For a Sensitive Experience of International Relations. Benevolence, according to Frédéric Ramel

28/03/2022
Cover of La bienveillance dans les relations internationales F. Ramel

In his book, La bienveillance dans les relations internationales. Un essai politique, published this winter by the CNRS Editions, Frédéric Ramel sets out to examine and analyse international relations through the lens of benevolence. Ramel, a professor of political science and researcher at the CERI explores this notion, which cynical commentators consider naive, looking at its origins and meaning. Through this, he provides an alternative, more sensitive perspective on our contemporary era as well as on past events. He answers our questions below.

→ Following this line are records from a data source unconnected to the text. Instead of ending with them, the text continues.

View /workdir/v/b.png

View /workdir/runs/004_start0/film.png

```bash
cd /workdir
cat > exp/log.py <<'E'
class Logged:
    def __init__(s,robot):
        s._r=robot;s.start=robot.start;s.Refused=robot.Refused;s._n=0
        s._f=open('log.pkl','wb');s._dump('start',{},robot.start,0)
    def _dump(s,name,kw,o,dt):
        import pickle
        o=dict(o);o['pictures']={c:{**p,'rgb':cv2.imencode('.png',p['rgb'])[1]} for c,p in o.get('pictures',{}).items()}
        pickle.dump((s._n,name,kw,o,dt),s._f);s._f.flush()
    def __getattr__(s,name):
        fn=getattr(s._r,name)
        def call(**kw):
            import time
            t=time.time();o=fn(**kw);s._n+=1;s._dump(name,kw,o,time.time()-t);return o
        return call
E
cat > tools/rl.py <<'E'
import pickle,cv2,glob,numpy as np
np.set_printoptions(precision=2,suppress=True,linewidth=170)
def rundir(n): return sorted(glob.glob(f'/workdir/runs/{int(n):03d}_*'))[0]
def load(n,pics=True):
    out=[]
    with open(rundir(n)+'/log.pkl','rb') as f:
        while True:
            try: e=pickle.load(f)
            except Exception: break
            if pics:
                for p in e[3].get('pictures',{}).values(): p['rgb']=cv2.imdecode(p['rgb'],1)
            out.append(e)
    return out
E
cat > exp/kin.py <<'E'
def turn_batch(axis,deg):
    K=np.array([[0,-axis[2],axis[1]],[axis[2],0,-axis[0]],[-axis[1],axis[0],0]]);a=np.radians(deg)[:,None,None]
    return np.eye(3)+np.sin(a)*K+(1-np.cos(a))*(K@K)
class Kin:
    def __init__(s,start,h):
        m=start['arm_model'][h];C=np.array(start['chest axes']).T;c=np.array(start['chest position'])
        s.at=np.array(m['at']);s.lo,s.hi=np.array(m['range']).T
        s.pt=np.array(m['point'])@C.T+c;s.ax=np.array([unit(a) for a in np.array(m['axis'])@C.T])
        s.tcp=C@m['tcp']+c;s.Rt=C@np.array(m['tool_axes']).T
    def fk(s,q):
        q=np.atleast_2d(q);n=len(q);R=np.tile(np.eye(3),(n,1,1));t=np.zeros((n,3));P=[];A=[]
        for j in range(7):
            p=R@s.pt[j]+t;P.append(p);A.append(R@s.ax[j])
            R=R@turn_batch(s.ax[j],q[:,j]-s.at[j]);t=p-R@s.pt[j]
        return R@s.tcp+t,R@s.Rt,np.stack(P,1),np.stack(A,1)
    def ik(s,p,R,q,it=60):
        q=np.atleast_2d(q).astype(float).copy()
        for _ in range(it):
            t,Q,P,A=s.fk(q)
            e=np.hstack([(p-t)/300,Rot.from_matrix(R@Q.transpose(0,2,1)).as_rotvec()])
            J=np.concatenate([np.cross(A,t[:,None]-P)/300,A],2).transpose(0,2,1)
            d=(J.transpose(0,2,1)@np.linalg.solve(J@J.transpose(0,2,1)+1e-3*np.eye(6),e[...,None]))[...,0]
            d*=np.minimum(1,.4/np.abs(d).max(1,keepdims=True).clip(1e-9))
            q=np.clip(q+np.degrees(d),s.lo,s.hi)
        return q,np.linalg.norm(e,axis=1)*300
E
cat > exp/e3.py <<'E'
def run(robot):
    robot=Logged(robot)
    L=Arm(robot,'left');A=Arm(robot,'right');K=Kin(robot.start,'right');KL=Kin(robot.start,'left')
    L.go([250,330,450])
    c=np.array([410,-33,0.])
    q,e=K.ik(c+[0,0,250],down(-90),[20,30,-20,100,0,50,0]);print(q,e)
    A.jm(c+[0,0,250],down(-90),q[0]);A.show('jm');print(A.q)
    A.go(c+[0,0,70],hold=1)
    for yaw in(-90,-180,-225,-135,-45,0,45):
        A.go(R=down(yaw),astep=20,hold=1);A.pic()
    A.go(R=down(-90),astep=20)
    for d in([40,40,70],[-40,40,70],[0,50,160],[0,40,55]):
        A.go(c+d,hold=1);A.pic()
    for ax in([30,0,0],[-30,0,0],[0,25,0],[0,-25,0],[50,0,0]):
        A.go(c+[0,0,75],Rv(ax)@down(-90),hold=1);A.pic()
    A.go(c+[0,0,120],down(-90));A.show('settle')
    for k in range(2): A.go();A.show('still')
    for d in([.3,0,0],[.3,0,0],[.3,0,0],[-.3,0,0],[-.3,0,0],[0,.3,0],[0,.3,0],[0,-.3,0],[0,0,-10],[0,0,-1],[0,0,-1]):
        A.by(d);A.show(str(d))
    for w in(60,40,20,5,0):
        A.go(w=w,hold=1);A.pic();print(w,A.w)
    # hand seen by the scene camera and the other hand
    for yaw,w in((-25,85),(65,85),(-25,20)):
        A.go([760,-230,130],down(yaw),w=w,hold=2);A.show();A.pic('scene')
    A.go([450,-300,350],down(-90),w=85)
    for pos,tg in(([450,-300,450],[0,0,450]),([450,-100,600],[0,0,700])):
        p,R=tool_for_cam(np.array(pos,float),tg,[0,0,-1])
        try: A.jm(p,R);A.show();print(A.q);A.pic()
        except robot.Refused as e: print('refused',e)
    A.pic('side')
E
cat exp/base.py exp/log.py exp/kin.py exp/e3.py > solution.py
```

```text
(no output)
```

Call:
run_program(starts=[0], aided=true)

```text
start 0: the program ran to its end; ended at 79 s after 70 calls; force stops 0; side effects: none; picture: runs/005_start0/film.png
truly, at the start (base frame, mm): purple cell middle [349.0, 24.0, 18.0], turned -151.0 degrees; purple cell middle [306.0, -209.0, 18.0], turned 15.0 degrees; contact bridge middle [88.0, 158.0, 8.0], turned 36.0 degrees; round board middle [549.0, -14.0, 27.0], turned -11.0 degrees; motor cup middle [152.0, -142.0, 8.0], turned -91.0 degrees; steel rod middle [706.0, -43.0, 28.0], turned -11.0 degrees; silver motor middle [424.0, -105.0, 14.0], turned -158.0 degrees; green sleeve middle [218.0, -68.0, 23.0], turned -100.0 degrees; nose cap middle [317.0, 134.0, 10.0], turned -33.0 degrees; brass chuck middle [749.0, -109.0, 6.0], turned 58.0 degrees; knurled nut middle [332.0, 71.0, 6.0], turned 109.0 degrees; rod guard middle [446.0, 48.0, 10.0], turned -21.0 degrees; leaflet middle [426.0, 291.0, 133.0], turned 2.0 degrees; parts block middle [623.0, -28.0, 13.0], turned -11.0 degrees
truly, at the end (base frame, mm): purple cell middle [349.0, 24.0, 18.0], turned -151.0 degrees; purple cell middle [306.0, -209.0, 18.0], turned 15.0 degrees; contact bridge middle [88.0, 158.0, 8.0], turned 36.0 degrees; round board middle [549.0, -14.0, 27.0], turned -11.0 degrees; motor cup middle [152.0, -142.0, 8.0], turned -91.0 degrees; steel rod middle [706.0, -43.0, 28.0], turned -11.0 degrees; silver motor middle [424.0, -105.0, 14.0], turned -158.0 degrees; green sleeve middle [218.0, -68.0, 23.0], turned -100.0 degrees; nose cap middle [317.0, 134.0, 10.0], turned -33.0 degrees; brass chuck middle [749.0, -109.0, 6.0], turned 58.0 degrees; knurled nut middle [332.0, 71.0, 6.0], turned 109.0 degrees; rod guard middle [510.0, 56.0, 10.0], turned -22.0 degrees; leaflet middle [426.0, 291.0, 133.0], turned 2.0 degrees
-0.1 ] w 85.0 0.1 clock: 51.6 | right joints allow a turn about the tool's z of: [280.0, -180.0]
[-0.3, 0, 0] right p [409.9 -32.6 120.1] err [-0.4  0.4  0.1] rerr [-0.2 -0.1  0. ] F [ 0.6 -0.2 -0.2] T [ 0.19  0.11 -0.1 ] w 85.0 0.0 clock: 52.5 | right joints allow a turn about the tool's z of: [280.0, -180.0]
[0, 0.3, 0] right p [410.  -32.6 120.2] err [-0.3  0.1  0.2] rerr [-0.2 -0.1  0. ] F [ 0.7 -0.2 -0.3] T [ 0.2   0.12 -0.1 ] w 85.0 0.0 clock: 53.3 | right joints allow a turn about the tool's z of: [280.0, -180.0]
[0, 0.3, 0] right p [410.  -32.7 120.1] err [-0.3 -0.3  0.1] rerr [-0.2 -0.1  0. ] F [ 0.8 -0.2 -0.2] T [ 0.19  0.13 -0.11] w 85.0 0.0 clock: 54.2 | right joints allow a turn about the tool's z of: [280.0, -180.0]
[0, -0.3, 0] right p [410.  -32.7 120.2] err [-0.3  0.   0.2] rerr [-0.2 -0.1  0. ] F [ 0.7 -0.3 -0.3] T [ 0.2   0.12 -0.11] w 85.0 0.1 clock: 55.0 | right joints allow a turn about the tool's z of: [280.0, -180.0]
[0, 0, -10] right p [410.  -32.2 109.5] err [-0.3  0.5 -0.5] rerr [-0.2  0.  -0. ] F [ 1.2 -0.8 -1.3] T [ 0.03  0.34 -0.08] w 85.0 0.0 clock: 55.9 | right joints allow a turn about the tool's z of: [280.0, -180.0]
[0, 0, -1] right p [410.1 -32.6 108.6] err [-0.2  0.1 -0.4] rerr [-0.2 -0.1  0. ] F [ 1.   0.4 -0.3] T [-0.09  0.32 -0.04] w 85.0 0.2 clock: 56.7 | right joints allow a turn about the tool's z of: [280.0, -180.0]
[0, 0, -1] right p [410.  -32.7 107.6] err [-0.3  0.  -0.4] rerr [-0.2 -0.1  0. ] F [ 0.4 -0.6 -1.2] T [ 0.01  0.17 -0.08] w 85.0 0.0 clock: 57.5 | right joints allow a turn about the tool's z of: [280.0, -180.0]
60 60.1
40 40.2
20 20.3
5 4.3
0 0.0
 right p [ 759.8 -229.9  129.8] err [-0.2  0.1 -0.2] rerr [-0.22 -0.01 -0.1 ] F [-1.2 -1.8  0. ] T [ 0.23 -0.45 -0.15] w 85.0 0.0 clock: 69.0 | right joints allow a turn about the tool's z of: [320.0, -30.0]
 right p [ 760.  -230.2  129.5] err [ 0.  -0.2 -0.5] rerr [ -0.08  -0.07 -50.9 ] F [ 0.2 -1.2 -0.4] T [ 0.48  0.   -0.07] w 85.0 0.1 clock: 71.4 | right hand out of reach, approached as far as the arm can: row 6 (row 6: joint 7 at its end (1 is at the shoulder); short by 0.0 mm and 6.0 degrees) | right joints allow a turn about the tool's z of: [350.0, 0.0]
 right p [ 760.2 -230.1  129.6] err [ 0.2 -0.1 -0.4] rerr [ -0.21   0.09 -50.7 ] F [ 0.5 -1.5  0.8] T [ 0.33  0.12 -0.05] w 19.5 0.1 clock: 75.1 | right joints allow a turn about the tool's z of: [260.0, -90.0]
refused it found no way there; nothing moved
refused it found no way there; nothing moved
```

You write, “Whether as a disposition or as behaviour, benevolence emphasises relationships based on a kind of solidarity that is particular in that it expresses human sociability, whether horizontal through conviviality between equals, or vertical through protection between non-equals, at a particular moment when faced with a particular tragic situation, which may be lasting or not.” So who demonstrates this benevolence in the context of international relations? Diplomats? Senior civil servants in international organisations? Members of a globalised civil society?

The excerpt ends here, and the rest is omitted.